A Common Enterprise
So here's the thing about labor. We should celebrate those who work hard to give us the life we've got. It doesn't take a lot of imagination, or a long course in history to see that imbalances in power can lead to a pretty gruelling life for those who would be employed.
And working people fought hard and they fought justly for what should have been their natural right to organize and negotiate for fair conditions and wages.
That said, they would not have had anything to fight for if it hadn't been for the visionaries who worked hard to organize labor into productive enterprises.
Before the industrial revolution, most people were living on less than a dollar a day, in today's money. In other words, they were scraping by, financially anyway.
My problem is that certain people seem to be more interested in grinding axes than finding the balance that carries us forward together.

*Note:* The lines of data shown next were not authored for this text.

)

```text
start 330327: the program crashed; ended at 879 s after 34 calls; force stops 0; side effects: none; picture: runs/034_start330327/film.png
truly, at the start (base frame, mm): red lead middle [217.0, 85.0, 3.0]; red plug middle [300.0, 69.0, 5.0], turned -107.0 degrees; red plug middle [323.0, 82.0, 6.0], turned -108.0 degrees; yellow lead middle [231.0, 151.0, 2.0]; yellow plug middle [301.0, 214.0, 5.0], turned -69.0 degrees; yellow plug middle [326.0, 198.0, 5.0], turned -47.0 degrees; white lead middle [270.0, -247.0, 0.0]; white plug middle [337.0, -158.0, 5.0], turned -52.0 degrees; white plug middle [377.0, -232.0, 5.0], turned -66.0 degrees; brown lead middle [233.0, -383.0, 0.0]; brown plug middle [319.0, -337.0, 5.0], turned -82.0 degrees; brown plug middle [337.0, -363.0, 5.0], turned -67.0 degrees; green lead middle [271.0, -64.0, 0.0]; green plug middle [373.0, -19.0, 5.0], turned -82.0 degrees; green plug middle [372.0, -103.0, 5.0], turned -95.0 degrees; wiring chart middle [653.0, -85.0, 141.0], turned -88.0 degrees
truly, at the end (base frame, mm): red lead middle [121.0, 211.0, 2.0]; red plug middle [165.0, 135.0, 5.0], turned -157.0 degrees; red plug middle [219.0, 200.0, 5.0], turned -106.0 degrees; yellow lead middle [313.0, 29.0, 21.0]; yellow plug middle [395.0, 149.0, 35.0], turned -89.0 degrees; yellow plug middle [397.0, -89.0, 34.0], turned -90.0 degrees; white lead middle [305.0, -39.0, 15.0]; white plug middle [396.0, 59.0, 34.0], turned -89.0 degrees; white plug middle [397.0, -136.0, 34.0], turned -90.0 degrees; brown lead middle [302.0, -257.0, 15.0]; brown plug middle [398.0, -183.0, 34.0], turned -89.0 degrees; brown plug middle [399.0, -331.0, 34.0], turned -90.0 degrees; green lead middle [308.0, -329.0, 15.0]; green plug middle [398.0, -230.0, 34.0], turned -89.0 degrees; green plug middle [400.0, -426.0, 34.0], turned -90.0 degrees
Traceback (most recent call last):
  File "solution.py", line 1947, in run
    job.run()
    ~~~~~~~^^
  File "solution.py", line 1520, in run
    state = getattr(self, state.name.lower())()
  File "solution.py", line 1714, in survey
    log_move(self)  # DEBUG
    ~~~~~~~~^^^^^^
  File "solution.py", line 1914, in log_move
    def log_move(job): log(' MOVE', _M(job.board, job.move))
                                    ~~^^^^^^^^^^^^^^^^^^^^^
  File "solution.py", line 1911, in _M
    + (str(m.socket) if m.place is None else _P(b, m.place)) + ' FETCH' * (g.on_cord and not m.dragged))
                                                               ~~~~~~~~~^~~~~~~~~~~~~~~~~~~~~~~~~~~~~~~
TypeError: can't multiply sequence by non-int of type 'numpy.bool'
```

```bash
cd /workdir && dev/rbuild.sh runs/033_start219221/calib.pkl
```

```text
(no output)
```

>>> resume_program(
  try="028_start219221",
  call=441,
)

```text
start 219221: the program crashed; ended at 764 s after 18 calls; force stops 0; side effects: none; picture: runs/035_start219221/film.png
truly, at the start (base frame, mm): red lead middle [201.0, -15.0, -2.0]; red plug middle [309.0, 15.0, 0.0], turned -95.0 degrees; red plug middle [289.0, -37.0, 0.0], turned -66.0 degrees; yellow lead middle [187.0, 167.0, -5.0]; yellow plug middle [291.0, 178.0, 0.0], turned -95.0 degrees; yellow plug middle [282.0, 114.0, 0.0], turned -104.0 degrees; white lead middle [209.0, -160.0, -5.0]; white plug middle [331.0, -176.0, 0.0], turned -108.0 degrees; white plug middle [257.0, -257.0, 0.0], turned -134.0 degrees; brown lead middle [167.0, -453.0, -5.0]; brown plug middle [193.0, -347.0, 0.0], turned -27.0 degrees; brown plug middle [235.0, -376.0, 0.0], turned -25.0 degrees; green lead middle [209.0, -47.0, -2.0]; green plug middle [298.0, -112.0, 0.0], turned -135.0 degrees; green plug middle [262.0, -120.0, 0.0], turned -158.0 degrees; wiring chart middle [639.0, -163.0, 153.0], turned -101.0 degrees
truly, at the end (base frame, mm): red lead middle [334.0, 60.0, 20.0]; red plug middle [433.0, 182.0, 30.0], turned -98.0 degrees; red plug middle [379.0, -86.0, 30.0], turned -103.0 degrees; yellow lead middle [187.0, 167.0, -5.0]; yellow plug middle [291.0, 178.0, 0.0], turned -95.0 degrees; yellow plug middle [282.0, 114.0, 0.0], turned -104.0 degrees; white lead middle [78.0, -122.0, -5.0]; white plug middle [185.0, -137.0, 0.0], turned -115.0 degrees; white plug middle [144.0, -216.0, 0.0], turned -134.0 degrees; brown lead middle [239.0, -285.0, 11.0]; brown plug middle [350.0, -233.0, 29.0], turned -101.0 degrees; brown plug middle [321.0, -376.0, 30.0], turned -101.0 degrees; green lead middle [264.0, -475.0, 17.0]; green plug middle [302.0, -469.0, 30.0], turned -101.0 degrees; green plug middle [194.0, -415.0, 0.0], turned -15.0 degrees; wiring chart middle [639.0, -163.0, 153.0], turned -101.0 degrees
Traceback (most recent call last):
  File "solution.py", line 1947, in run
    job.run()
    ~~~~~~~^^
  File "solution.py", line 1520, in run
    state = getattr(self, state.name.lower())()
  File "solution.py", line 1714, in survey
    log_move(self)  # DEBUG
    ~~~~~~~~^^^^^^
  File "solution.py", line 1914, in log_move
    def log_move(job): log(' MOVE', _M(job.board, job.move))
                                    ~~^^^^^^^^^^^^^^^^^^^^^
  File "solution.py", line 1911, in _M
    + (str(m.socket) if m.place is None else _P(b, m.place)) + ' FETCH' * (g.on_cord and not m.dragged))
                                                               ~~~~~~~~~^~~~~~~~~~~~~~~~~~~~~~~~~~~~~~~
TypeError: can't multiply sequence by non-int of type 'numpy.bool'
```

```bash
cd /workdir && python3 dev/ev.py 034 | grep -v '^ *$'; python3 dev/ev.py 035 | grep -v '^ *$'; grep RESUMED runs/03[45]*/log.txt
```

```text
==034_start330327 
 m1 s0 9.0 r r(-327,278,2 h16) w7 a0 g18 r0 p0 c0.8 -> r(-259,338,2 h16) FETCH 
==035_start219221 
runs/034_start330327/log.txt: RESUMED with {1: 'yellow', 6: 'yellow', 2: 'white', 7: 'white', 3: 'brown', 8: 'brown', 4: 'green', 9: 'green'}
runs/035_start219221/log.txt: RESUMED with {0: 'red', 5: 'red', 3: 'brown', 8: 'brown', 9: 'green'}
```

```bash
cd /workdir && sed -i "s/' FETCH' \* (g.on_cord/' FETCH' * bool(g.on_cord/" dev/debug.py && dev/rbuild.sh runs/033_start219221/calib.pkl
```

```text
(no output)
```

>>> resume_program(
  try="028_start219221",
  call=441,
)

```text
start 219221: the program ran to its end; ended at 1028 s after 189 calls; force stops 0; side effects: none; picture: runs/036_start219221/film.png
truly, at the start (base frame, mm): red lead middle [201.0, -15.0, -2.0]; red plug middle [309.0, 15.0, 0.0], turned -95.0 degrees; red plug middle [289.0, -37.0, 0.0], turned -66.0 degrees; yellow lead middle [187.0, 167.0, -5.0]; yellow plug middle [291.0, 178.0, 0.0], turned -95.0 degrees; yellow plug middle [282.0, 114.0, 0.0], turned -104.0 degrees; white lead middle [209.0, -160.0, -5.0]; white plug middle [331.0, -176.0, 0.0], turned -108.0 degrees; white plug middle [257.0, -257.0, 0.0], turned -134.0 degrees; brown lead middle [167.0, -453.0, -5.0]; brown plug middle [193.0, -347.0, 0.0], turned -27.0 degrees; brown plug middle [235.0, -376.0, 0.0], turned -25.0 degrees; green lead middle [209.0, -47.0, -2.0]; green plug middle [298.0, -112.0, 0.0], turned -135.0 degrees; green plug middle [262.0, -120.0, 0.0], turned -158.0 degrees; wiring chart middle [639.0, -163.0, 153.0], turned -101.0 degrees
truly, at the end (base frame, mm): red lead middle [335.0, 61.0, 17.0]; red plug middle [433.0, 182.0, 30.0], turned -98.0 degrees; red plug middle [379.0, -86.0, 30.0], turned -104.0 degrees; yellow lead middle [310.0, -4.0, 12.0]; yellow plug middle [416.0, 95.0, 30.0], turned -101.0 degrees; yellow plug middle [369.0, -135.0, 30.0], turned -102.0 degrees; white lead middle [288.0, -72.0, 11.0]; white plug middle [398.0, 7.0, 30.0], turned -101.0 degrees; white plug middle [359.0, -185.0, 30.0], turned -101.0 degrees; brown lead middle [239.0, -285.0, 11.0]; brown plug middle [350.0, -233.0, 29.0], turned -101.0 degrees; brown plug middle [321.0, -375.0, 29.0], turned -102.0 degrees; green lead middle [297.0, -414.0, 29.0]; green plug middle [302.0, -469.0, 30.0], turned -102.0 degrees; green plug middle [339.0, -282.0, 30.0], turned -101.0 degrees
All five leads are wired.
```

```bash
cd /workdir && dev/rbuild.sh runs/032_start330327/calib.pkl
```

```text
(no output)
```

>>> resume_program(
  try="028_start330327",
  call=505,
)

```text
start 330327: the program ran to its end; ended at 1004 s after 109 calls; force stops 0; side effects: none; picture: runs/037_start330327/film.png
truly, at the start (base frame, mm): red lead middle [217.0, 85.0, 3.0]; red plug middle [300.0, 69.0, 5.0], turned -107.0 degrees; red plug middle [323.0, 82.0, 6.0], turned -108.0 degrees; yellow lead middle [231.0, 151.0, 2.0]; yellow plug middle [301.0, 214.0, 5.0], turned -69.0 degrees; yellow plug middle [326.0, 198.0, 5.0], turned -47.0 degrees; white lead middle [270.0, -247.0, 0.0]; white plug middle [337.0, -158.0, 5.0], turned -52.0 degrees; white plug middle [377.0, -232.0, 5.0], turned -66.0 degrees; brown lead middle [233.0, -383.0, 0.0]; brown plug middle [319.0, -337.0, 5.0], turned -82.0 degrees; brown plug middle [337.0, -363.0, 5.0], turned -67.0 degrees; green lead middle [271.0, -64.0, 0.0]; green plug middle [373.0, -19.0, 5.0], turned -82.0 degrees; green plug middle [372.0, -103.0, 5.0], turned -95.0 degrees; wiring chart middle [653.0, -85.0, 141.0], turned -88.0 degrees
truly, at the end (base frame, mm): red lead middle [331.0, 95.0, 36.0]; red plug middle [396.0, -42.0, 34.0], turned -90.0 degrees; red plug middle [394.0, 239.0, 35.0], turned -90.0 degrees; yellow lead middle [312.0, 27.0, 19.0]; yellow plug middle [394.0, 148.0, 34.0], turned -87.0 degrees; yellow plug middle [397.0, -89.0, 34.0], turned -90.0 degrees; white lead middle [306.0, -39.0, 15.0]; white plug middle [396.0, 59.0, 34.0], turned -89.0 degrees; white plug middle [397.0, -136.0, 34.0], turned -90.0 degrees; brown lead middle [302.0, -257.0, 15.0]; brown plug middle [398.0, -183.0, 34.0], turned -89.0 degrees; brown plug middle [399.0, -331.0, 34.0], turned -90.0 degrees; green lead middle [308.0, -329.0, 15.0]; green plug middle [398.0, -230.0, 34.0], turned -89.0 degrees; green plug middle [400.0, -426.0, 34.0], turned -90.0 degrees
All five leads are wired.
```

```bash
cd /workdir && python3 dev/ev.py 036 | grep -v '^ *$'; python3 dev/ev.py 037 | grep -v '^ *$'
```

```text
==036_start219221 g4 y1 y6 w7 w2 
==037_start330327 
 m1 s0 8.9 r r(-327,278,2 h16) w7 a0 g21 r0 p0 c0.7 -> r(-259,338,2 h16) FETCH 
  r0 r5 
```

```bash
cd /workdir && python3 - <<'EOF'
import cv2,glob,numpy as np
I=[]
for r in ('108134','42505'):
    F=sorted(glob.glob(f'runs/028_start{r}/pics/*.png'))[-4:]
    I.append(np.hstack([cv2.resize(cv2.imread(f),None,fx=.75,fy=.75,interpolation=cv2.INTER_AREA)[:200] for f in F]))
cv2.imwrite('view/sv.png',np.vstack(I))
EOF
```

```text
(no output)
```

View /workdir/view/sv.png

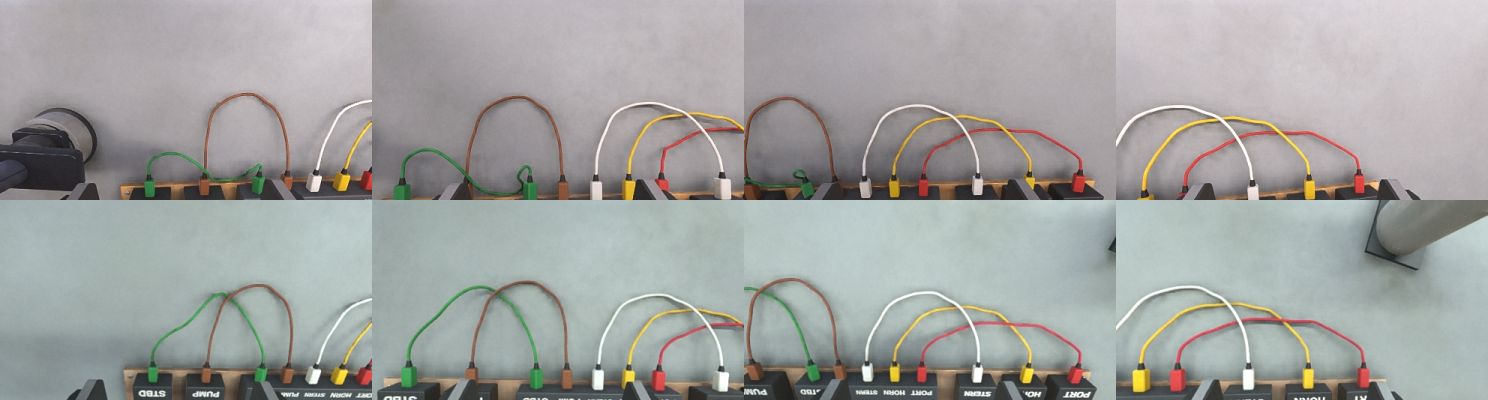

I think most of us would agree that the person who takes the big risks to build something, and foregoes a steady paycheck, and risks losing it all, probably has a right to a little more reward when he wins.
There have been more than a thousand automobile companies. Fourteen major groups survive.
The people who create these companies probably deserve at least some of the rewards they are able to reap.
And we all win for the production of oil, and coal, and steel, and cars, and buildings, and roads, and computers.
But we only all win when we can maintain a balance. It's unsustainable to continue to promise to pay people when, with advancing life expectancies, their retirements can last as long as their working years.
At the same time, we sense it's unfair that C-suite salaries have grown at a much larger pace than those of the people who “do the work.” And we're sometimes burned up when raiders come in and restructure for profits at the risk of the health of a business and the jobs that it provide.
But there's the rub. The right investor can also unlock a lot of value and find and exploit strengths in a company that weren't seen before.
My point is that we accomplish nothing by sharpening our axes. But if we are not careful, this could be our end. At some point in time, the growth of inequality does cause people to pull out the pitchforks.
And we have the last century with its many tens of millions dead to show us that this might not be a good ending place.
So my wish and my blessing for this country (and the world) this labor day, is that we find a way to be partners in growth, that we realize there is more to be gained in our common enterprise and we build from there.